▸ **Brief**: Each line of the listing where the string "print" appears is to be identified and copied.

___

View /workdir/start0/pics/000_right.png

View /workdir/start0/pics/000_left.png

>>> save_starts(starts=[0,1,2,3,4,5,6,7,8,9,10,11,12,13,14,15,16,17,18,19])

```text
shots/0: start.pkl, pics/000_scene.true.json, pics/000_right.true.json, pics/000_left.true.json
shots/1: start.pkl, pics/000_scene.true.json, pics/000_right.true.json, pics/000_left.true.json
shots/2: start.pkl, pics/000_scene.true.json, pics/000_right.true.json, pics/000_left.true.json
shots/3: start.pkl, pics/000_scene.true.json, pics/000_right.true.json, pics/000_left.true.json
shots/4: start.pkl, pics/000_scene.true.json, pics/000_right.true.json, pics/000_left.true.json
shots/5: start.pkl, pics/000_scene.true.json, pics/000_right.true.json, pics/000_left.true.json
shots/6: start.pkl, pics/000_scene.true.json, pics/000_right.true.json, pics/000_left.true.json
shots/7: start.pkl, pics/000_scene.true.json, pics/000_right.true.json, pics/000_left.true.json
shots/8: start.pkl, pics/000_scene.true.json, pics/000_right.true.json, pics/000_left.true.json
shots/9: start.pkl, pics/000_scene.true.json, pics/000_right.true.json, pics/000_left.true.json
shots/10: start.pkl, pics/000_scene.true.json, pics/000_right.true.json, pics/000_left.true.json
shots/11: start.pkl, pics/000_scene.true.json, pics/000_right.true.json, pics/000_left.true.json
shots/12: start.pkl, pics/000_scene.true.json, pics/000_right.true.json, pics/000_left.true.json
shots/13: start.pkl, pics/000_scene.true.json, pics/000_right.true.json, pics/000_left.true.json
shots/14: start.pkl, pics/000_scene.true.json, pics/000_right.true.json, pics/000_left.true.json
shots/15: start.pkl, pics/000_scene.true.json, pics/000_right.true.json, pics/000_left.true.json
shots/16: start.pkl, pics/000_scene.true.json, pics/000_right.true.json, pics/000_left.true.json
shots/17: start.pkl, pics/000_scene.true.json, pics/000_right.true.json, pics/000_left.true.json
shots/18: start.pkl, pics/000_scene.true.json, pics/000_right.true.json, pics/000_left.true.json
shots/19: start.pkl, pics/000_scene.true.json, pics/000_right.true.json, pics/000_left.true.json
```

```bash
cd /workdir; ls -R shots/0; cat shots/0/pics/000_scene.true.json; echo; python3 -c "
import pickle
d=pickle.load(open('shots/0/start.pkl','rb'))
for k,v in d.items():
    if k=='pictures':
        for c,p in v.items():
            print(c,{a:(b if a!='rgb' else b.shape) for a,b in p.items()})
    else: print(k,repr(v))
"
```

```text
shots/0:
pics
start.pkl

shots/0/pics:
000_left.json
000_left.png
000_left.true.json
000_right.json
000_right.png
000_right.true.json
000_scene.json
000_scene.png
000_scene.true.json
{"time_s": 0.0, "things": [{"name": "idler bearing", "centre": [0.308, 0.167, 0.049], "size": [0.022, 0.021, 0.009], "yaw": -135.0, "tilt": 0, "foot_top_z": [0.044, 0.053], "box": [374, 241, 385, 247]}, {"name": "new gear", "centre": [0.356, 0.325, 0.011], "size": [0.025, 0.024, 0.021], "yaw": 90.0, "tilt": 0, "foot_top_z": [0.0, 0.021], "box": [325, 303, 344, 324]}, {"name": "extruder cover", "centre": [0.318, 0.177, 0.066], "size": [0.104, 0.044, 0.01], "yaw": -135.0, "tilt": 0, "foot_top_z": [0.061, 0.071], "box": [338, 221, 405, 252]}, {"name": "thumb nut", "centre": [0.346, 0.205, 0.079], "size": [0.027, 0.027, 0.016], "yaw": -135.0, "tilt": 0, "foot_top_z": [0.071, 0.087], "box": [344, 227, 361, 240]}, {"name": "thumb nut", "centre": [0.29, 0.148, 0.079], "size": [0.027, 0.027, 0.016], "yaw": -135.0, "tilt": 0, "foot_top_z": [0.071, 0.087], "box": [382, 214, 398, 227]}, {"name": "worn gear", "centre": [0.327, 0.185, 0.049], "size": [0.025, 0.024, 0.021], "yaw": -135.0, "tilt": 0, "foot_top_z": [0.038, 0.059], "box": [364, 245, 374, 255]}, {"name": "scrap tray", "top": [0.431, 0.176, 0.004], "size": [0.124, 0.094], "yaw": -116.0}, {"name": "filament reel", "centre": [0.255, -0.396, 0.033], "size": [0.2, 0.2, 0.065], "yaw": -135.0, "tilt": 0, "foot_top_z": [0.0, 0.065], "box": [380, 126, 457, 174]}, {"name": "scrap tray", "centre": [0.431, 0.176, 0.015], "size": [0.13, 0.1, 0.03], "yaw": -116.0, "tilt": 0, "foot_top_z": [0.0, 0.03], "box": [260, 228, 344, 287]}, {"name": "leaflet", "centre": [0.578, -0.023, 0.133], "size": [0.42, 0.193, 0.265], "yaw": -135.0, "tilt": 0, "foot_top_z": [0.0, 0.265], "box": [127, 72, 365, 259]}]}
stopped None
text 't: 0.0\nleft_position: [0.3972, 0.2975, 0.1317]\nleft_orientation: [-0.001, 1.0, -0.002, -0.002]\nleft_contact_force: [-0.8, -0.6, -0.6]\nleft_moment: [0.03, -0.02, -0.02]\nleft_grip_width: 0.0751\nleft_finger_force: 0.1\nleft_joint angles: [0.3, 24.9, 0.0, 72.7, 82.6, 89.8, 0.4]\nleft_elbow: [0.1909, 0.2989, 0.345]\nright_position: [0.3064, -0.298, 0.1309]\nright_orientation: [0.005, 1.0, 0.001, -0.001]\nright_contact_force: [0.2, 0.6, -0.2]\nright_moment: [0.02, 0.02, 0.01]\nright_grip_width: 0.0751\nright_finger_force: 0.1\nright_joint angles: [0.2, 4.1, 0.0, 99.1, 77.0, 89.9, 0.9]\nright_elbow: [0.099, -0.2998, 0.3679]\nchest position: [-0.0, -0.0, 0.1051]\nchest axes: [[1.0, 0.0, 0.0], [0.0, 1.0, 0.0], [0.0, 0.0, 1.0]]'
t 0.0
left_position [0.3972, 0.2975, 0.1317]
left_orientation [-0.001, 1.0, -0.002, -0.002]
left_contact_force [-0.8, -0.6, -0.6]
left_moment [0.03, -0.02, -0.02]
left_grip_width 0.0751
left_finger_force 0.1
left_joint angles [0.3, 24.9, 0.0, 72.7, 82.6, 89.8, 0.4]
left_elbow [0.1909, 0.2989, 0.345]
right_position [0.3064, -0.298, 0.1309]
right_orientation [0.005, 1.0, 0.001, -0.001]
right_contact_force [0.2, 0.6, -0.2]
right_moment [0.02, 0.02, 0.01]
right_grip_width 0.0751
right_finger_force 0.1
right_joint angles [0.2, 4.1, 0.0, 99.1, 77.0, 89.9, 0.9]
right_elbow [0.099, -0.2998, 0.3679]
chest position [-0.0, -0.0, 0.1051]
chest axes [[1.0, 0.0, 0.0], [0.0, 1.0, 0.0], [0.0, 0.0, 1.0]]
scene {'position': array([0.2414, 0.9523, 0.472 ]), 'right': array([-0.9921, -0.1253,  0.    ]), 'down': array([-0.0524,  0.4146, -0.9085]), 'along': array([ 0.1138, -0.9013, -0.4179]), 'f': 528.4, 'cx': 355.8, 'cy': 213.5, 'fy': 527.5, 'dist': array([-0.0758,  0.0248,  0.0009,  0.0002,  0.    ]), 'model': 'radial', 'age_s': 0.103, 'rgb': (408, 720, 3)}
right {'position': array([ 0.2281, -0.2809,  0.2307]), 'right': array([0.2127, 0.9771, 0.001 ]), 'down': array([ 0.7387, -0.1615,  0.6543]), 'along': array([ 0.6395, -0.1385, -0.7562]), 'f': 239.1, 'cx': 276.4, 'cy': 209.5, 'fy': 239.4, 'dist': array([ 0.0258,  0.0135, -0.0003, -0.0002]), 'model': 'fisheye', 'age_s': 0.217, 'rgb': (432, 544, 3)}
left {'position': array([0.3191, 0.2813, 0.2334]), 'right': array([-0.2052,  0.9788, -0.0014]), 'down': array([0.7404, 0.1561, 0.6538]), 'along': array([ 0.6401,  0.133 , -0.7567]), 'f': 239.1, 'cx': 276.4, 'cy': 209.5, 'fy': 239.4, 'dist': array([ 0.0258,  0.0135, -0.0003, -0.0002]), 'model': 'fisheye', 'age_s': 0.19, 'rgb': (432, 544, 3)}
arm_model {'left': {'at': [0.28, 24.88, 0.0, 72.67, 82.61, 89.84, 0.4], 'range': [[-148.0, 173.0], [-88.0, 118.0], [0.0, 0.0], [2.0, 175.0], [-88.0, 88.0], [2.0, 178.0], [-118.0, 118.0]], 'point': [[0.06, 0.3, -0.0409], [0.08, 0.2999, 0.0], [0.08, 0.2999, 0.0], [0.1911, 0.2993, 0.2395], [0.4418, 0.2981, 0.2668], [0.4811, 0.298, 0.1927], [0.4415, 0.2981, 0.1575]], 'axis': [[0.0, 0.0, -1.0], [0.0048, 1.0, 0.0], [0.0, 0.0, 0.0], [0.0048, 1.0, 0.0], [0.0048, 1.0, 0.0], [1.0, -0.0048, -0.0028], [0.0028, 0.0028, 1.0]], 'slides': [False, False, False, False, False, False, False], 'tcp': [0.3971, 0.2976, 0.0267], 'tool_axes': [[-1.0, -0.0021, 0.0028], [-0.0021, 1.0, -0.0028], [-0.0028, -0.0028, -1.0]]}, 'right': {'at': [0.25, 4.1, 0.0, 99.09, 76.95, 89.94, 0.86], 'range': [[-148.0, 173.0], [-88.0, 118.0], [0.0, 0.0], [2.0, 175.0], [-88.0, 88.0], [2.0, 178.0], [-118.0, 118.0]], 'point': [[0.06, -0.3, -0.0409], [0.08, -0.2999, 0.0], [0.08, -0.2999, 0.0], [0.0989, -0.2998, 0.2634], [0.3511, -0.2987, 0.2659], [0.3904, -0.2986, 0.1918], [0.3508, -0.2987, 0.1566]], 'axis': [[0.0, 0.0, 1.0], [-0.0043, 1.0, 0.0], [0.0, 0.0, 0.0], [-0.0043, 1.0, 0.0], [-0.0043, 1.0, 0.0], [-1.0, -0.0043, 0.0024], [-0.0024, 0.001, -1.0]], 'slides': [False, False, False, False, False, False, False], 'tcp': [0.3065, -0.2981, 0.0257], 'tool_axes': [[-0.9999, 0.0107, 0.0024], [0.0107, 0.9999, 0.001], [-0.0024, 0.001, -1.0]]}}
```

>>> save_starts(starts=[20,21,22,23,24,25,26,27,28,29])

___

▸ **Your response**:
            print(c,{a:(b if a!='rgb' else b.shape) for a,b in p.items()})
    else: print(k,repr(v))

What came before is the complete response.